04 Jun 2021 17:34 IST

Covid’s second sledgehammer blow

RBI has pitched for an investment-led revival strategy, but direct cash transfers may be better to boost demand

In January this year, the dreaded SARS-COV2 virus had gone off the front pages, though it still featured prominently on the inside pages of major newspapers. Then it was the farm protests and the angry farmers massed on the Punjab-Delhi borders that were hogging the limelight. In January 2021, the daily case loads had dramatically come down since their peak in mid September 2020. Hospitalisations had also come down quite considerably and so had mortality rates. It seemed then that India had miraculously weathered the Covid storm.

The economy had slowly started to revive and there was much celebration over the “green shoots” sprouting. It was in this backdrop that the 2021 Budget was presented in Parliament by Finance Minister Nirmala Sitharaman. The general feeling both inside and outside the government was that the worst was behind us. Prime Minister Narendra Modi had even declared victory against Covid-19 in his address to the Davos gathering in a barely concealed tone of triumphalism in February.

Early triumphalism

Three months later we seem to be living in an almost dystopian world. The second wave began in early March and by April it was clear to everyone that would soon become a tsunami. The months of April and May were dogged by a severe oxygen shortage and people literally gasping for breath.

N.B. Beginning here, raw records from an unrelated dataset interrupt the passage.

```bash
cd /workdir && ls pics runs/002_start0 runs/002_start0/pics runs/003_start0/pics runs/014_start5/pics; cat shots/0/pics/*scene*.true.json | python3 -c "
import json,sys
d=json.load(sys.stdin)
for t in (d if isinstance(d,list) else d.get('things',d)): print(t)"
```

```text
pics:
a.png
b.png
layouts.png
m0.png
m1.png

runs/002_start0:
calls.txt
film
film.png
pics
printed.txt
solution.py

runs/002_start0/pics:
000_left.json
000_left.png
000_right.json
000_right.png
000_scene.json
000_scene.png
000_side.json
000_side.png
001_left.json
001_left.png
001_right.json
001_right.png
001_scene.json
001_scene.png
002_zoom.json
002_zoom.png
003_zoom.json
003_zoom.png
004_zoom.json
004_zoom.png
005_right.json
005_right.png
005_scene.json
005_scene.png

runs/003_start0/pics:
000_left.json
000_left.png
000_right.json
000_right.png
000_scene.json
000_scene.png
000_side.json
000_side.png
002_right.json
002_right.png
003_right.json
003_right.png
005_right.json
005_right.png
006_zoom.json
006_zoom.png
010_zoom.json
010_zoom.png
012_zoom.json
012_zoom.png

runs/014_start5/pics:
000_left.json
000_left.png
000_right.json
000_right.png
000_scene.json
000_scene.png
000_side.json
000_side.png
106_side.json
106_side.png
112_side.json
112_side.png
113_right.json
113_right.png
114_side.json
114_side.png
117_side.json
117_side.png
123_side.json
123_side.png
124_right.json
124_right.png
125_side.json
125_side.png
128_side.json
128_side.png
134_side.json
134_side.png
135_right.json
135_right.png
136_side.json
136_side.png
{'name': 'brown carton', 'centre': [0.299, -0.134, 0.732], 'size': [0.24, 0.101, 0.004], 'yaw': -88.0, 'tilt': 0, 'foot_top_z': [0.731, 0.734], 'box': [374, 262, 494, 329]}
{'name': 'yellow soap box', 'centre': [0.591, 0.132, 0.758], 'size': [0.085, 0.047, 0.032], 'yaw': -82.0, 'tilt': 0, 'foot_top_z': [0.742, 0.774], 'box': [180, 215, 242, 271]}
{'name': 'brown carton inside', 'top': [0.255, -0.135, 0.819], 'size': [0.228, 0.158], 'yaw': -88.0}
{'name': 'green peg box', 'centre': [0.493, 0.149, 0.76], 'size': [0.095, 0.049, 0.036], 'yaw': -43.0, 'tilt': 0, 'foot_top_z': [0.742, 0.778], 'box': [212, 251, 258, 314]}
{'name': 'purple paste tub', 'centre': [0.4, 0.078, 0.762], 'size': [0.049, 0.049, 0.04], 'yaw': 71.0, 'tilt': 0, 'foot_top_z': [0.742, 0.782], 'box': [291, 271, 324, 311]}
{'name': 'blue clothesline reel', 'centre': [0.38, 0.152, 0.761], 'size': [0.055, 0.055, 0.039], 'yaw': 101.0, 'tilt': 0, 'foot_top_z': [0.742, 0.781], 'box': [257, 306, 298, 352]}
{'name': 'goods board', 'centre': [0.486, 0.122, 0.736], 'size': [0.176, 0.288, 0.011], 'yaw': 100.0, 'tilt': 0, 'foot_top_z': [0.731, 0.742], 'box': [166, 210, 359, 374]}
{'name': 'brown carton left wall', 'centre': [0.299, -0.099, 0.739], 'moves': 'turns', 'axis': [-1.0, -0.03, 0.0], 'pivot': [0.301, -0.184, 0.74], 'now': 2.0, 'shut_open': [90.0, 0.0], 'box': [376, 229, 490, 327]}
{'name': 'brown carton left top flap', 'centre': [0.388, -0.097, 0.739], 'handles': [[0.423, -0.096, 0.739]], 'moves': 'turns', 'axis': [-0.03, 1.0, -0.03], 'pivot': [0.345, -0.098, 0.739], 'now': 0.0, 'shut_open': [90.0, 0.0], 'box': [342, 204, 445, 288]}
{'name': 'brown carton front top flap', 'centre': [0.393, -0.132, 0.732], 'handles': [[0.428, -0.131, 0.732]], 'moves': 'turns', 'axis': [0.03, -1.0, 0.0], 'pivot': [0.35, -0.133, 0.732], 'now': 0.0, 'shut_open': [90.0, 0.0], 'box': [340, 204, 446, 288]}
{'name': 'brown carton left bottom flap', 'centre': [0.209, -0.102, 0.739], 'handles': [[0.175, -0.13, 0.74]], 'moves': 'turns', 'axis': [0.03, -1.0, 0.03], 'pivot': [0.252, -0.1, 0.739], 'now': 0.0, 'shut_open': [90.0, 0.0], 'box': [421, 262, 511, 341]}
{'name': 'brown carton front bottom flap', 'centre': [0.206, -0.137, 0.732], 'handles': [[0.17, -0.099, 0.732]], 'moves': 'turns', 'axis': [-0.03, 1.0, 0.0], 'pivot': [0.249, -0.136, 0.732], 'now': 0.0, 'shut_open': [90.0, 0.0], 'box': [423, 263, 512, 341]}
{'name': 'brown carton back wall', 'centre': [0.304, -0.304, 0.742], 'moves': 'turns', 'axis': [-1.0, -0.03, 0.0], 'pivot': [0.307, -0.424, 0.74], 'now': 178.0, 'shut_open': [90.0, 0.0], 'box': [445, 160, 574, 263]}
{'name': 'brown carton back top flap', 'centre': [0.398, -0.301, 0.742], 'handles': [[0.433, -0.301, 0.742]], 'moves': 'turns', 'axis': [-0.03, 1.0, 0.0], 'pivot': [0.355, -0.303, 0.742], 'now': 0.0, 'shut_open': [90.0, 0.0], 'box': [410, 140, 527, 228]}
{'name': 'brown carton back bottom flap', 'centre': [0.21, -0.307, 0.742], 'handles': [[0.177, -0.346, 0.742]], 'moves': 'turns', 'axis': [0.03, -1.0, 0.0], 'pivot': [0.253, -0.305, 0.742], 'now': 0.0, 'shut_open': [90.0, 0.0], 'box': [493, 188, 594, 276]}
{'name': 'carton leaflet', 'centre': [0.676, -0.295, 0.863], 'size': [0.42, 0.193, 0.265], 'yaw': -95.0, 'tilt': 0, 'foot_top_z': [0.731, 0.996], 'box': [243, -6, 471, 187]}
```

The five Assembly elections and the Kumbh Mela did their bit for spreading the virus and reams have already been written about it. The second wave worryingly has spread in rural India which was largely insulated during the first wave last year. To say that the rural healthcare system collapsed would be a bit of a misnomer as in large parts of North India it never existed in the first place. The agriculture sector which was largely unaffected during the first wave bailed out the overall economy then. But this time around the situation seems grim.

The Central government unlike last time refrained from imposing a national lockdown and thankfully left the decision to the State governments. The “localised” lockdowns has impacted economy activity and livelihoods though it is too soon to make an informed assessment.

Growth forecasts by various organisations are fast being revised. The State Bank of India has put the first quarter of fiscal 2022 loss at ₹6 lakh crore. Barclays says the staggered lockdowns across the nation will cost the economy $1.2 billion.

RBI’s prognosis

The Reserve Bank of India weighed in on the economy’s prospects in its Annual Report for 2020-21. “Moving forward, out-turn predictability has turned a bit turbid. The growth prospects essentially depend on how fast India can arrest the second wave of Covid-19 pandemic,” says the report rather tersely.

Though it says the second wave’s impact of the economy is unlikely to be as bad as that of the first one (a view shared by the Finance Minister), it has revised its growth projections for 2021-22 to 10.5 per cent. The RBI has stressed on reviving private investments for the economy to recover. “Reviving it awaits an environment in which ‘animal spirits’ are rekindled and entrepreneurial energies are released so that backward and forward linkages and multipliers prepare the ground for durable investment-driven recovery,” says the report.

It further says that, “It is apposite now for Indian industry to pick up the gauntlet.” So is this an admission that the fiscal stimulus of the government, which according to RBI was 15.7 per cent of GDP, has run its course and the onus now is on the captains of industry to revive the economy? But in an economy where private consumption, which forms 56 per cent of the economy, is near collapse can an investment-led strategy work?

Instead of relying in investments, which were anaemic even before the pandemic hit last year, many economists have called for immediate cash support to revive spending and demand. Leading among them is Nobel Laureate Abhijit Banerjee who has pitched for more spending from the government. He feels that the government can spend 2 per cent of its GDP and argues that bond markets are unlikely to react adversely to it.

Uday Kotak, CEO, Kotak Mahindra Bank


More tellingly Uday Kotak, CEO of Kotak Mahindra Bank, on Thursday, in an interview to NDTV, said it was time for RBI to start ‘printing money’. “In my view, this is the time to expand the balance sheet of the government, duly supported by the RBI... for monetary expansion or printing of money. Time has come for us to be doing some of that... If not now, when?”, Kotak told NDTV. He said the government must consider cash transfer to the poorer sections and spend 1 per cent of GDP on this.

It remains to be seen whether the government heeds to these calls.

Stock bubble

One segment of the economy which has been completely oblivious to the misery doled out by the pandemic is the stock market. The BSE Sensex which crossed the 50,000 mark in January has stayed over that level since. It has even the RBI worried which has warned of a bubble. A puzzled Banerjee says he doesn’t understand how in a “demand-constrained what must be a substantial demand-earnings shock, especially among the poor, is not having a bigger effect.”

Despite the stock market’s exuberance, the Indian economy’s path to revival is bound to be rocky and turbulent.